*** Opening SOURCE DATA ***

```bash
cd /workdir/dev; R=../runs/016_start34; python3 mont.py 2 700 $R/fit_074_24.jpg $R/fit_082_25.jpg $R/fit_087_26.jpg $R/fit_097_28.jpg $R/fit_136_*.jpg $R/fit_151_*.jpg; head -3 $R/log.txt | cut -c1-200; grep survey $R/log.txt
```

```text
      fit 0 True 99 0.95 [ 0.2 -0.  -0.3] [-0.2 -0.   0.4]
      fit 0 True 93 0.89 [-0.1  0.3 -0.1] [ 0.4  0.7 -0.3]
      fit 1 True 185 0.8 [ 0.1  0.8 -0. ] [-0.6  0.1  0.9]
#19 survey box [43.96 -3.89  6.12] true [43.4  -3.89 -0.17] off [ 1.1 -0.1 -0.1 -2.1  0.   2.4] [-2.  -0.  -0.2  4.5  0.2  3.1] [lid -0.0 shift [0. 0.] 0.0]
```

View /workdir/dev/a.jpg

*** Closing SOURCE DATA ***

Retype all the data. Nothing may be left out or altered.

```bash
cd /workdir/dev; R=../runs/016_start34; python3 mont.py 2 700 $R/fit_074_24.jpg $R/fit_082_25.jpg $R/fit_087_26.jpg $R/fit_097_28.jpg $R/fit_136_*.jpg $R/fit_151_*.jpg; head -3 $R/log.txt | cut -c1-200; grep survey $R/log.txt
```

```text
      fit 0 True 99 0.95 [ 0.2 -0.  -0.3] [-0.2 -0.   0.4]
      fit 0 True 93 0.89 [-0.1  0.3 -0.1] [ 0.4  0.7 -0.3]
      fit 1 True 185 0.8 [ 0.1  0.8 -0. ] [-0.6  0.1  0.9]
#19 survey box [43.96 -3.89  6.12] true [43.4  -3.89 -0.17] off [ 1.1 -0.1 -0.1 -2.1  0.   2.4] [-2.  -0.  -0.2  4.5  0.2  3.1] [lid -0.0 shift [0. 0.] 0.0]
```

View /workdir/dev/a.jpg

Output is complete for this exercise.